Lucca, ricatto sessuale per il video in rete: imprenditore paga e poi denuncia
Donna incontrata sul web minaccia di divulgare filmati che lo ritraggono nudo
LUCCA. Attenzione agli incontri piccanti in rete perché dietro la richiesta di amicizia può nascondersi un ricatto sessuale online. La polizia postale e i carabinieri nel solo mese di agosto hanno ricevuto decine e decine di denunce di persone – adolescenti, giovani, adulti e anziani – vittime di sextortion con i protagonisti delle truffe che creano profili falsi su social network, app di dating o chat conquistando la fiducia della vittima e fingendo un interesse di natura sentimentale o sessuale per indurla a inviare foto o video intimi, oppure a registrare di nascosto videochiamate a sfondo sessuale tramite screenshot.

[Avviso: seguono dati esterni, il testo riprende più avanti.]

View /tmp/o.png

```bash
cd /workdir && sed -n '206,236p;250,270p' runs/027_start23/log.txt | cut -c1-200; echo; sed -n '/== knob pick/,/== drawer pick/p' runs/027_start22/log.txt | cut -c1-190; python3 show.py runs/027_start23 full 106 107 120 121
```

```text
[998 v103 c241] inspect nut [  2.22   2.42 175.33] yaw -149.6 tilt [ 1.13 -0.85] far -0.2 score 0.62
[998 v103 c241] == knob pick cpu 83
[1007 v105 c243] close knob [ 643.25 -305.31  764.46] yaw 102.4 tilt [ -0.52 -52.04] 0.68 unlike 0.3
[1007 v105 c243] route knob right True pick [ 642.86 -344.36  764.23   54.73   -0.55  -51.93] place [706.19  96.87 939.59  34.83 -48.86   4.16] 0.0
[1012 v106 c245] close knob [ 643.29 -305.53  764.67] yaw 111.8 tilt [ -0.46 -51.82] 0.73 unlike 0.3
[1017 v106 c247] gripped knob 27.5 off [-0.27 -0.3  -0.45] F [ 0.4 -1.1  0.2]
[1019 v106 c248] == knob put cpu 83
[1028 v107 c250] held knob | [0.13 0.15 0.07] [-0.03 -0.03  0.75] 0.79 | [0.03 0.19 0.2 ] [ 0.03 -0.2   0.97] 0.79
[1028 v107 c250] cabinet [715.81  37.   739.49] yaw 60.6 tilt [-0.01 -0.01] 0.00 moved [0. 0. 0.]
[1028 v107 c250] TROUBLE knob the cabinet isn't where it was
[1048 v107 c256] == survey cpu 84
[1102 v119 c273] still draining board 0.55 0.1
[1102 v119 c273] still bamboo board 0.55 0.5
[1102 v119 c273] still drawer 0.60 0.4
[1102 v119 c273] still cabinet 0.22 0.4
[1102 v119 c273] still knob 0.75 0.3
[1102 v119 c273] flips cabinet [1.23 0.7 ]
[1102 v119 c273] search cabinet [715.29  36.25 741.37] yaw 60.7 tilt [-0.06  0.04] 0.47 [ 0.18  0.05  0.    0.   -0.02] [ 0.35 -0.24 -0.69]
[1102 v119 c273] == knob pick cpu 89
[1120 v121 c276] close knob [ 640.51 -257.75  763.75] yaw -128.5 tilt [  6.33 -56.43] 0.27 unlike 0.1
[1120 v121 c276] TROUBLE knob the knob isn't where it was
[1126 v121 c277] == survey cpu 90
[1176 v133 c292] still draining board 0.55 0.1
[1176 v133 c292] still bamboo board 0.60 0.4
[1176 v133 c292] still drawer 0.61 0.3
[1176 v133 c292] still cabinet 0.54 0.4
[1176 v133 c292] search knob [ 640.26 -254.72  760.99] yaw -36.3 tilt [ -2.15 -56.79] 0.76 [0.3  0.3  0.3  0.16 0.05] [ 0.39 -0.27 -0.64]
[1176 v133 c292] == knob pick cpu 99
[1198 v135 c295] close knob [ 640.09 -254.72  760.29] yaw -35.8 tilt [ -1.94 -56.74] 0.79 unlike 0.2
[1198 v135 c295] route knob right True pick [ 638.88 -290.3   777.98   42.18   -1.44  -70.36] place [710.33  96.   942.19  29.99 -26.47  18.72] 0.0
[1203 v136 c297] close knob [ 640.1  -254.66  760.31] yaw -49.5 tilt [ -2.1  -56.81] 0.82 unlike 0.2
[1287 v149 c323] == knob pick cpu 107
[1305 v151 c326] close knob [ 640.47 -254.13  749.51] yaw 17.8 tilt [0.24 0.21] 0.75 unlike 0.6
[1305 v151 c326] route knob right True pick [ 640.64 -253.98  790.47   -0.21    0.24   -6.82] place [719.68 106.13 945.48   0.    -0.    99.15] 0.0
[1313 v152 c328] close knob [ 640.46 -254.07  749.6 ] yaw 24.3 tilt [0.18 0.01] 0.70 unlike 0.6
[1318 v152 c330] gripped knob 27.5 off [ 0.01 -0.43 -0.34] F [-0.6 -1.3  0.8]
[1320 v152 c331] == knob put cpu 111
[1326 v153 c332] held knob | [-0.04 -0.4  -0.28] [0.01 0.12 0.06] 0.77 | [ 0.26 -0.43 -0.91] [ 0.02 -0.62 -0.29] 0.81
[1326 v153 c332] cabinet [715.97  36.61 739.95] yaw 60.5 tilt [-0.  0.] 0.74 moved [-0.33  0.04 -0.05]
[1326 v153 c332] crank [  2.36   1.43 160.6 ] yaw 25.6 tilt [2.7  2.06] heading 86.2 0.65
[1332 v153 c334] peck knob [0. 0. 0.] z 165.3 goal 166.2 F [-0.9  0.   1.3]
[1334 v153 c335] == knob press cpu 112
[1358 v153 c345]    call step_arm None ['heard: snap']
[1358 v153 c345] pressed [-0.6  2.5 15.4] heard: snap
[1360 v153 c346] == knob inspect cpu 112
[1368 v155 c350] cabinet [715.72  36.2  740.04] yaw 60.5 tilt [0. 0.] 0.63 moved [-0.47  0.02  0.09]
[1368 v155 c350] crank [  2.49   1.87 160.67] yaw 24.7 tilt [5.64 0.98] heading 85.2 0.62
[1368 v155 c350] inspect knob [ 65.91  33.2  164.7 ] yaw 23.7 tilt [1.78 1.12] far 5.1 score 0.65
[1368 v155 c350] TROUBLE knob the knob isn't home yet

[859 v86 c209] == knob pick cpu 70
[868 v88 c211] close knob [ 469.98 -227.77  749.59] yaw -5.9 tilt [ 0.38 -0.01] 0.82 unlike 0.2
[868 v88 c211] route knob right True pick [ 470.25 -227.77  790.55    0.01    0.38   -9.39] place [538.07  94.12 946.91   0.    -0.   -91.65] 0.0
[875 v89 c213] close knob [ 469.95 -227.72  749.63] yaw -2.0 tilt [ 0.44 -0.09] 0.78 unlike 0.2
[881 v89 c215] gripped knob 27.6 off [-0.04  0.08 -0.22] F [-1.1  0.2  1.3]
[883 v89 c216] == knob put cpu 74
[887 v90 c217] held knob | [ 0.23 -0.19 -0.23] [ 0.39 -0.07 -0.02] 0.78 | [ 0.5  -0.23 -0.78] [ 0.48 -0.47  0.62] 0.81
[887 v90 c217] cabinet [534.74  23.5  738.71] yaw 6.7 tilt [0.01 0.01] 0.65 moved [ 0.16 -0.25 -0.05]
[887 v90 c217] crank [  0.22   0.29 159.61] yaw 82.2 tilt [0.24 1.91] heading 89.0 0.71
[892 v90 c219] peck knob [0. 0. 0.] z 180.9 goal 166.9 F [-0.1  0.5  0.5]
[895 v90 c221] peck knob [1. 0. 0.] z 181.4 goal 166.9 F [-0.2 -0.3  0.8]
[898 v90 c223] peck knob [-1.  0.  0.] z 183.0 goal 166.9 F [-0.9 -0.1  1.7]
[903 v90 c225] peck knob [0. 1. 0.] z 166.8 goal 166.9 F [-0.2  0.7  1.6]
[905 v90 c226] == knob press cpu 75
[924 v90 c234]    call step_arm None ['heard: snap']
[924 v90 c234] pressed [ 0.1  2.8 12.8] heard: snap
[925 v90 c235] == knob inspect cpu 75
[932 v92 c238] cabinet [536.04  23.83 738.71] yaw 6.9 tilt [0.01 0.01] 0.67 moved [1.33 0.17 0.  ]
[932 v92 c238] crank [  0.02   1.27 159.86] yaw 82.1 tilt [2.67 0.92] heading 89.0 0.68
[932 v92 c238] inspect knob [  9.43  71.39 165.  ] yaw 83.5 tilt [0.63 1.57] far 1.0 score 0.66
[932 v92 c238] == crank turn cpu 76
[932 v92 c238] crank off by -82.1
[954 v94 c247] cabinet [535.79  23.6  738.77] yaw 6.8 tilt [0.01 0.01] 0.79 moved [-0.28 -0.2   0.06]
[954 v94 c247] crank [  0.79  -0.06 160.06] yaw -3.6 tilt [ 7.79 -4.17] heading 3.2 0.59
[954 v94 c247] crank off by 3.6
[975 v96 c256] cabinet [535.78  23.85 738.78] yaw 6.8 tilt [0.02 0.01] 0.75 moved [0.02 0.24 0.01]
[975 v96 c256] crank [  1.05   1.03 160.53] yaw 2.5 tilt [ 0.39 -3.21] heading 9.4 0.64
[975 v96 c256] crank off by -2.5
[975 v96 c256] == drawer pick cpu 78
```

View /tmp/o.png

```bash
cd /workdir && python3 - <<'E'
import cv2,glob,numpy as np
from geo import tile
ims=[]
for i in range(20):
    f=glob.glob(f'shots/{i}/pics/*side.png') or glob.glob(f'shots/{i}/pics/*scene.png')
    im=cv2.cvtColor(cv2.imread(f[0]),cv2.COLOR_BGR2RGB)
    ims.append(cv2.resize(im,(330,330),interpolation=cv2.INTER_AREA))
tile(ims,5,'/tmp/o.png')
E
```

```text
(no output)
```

L’ultimo caso è avvenuto 12 giorni fa con il protagonista, un cinquantenne imprenditore della Lucchese, terrorizzato dal rischio di vedere pubblicati su Internet video che lo ritraevano nudo e che avrebbero avuto un impatto devastante sulla sua reputazione nella cerchia di amici, clienti e fornitori ha eseguito tre pagamenti su altrettante carte postpay prepagate su conti differenti e per un importo che supera mille euro. Solo alla richiesta di un quarto versamento, questa volta da mille euro, l’uomo d’affari ha deciso di non cedere ulteriormente alle minacce e si è rivolto alla polizia.
I fatti
Poco più di due settimane fa l’imprenditore accetta sul suo profilo Fb la richiesta di amicizia di una donna, dalla foto apparentemente di 40 anni. Inizia a interagire in rete scambiando opinioni e cercando interessi comuni. Con il passare dei minuti l’attrazione dell’impresario per la donna cresce sempre di più tanto che la conversazione si sposta sulla piattaforma Messanger.
Videochiamate hard
Sulla piattaforma gratuita di messaggistica istantanea il quadro cambia radicalmente. Il dialogo diventa più intimo: la donna invia una videochiamata in cui si mostra completamente nuda e in atteggiamenti provocanti e libidinosi. L’imprenditore a quel punto lascia andare i freni inibitori: risponde alla video call assumendo, completamente nudo, un atteggiamento ammiccante e malizioso.
Il ricatto sessuale
Pochi minuti dopo la fine dell’eccitante videochiamata l’imprenditore inizia a ricevere messaggi dalla quarantenne con la minaccia di pubblicare in rete il video intimo e le foto che le aveva scattato che lo ritraevano spogliato e in atteggiamenti inequivocabili. Terrorizzato dalle possibili conseguenze sulla sua vita e sul suo lavoro, il cinquantenne eseguendo le richieste della donna conosciuta in rete esegue tre transazione – due da 300 euro e una da 500 euro – su altrettante carte postpay. Il giorno successivo riceve dall’adescatrice sessuale assicurazioni che il video in questione non sarebbe stato pubblicato avviandosi alla distruzione.
Altra minaccia e denuncia
24 ore dopo invece l’impresario viene contattato da un numero Whatsapp corrispondente a una persona che sosteneva di avere il filmato e le foto che lo ritraggono nudo e minacciava di pubblicarle se non vengono versati mille euro su una carta postepay. Minacce che si ripetono pressanti per alcuni giorni sino quando il cinquantenne, spaventato per le possibili conseguenze, si è rivolto alla polizia che avrebbe individuato 4 persone, tre delle quali immigrati dall’Africa e residenti in Campania.